Yeah, this. I give at least 50/50 odds that Gaiman thinks he is innocent.

John Scalzi’s comments are interesting, from the perspective of a former friend:

I’ve only recently “discovered” John Scalzi, so thanks for that!

He wrote a post back in July when things were just starting to become widely known and just came out and said he had no insider information and was as angry and upset as everybody else was.

That tracks with other comments in this thread - you just aren’t going to keep such close tabs on a friend you may only see a few times a year and when you do, usually in a professional context.

His next novel is out in March and involves the moon turning into cheese.

What, you didn’t experience The Baconing?

I had not, and thanks for injecting something worth smiling at into this thread!

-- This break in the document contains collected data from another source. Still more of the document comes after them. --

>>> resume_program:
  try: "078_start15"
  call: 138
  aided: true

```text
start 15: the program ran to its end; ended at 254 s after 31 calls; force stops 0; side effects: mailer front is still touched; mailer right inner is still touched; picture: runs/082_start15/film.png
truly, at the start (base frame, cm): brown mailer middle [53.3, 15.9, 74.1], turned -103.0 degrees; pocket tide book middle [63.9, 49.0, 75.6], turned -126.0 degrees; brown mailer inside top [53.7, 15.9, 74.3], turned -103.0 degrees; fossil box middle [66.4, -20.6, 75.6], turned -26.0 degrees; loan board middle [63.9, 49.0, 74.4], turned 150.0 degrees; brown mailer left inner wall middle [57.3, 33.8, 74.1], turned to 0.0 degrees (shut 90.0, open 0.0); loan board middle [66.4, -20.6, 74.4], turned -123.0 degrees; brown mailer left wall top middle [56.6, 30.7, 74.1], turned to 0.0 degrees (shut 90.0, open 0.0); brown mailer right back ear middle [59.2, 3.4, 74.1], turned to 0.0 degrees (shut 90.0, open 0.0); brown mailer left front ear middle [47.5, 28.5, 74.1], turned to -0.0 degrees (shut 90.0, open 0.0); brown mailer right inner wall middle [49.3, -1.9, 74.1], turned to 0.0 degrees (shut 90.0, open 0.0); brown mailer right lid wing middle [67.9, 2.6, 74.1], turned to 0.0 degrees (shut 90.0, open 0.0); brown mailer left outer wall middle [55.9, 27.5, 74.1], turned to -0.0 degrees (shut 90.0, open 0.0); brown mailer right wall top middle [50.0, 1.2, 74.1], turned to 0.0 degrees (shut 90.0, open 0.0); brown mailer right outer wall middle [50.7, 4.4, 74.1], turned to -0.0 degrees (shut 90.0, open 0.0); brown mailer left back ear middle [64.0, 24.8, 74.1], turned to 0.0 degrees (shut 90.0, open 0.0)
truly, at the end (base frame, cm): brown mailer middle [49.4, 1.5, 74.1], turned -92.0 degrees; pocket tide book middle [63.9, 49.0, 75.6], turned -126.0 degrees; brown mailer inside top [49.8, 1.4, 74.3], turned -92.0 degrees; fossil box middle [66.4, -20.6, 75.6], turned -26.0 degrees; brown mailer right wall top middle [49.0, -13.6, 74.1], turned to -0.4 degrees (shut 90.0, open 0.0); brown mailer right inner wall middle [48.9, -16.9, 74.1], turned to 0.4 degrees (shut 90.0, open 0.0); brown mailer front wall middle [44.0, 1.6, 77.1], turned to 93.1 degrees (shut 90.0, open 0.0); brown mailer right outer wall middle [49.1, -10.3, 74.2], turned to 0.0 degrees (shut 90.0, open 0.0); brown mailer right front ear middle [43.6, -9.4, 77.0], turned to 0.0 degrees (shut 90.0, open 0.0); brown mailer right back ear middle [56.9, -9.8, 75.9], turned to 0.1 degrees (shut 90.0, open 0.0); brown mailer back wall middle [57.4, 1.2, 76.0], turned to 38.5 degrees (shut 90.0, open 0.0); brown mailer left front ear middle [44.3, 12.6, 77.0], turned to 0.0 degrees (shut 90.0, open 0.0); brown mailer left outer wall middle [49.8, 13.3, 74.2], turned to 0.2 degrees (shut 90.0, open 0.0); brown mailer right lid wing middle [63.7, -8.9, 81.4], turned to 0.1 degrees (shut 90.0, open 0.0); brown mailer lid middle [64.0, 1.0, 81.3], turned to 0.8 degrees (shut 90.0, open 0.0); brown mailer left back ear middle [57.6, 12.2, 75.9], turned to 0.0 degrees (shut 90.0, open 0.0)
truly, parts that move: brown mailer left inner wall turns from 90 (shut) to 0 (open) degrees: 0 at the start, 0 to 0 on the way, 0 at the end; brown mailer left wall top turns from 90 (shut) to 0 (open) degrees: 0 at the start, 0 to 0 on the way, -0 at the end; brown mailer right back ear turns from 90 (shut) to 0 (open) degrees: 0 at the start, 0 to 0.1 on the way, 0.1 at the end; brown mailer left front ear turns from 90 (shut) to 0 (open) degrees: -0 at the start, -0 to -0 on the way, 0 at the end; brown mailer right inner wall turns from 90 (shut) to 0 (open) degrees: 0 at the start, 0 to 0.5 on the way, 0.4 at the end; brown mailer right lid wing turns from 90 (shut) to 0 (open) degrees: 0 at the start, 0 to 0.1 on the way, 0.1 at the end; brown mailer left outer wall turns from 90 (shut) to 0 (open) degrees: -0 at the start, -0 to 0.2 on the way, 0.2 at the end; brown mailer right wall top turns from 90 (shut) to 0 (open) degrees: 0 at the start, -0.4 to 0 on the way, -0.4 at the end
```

From the John Scalzi article one item that does speak to how the public opinion street often works despicably:

I see some deeply shitty people hoping I’m “next,” which among other things means they are explicitly hoping that I’ve done things close to what Neil is credibly accused of, to actual other people, just so they can have the satisfaction of seeing me “owned.” And, well. Those people can go fuck themselves.

Or they are threatening that “someone may” fabricate an accusation against him, because they are so convinced that anyone can be arbitrarily picked for “cancelling” that way.

This goes to the unfortunate tendency in mass public opinion to either believe anyone can be “cancelled” on mere hearsay, or the even more pernicious belief that “they ALL do it, this one just got caught”.

This last contributes to the corollary that anyone who had any contact or adjacency to the troublesome person’s circle, even in other contexts or even if not themselves involved, HAD to have known, SHOULD have known, MUST have known. So everyone who ever met with Epstein, or Weinstein, or Diddy, or Gaiman, etc. more than once, must have been part of the misdeeds or been part of the cover up.

One major takeaway line from that:

the absolute best case scenario is still terrifically bad

and yeah, I think he’s right about that.

I also think that @puzzlegal might be right: that Gaiman genuinely doesn’t see how bad it is; and that it’s even possible he doesn’t see how bad the worse scenarios are. He grew up with massive abuse of power, and may see it as normal. (Again: a reason is not an excuse. He should have known better, even if he didn’t understand better.)

Someone more familiar with his work, tell me if I’m remembering right, I don’t have the work here to check: did Gaiman write Dream, somewhere in the graphics, as having had their (also immortal) lover tortured for an extraordinary length of time – and then have them forgive it?

He’s a horror writer; I don’t remember being that shocked by his having written Dream as having done that. But I was disturbed, years ago, at having it presented as something forgivable, to the point of their getting back together. But again I’m not sure that I’m remembering it right.

I don’t know how well tuned you are into SF dramas, but Scalzi has a specific set of scum against him, known as the Sad/Rabid Puppies.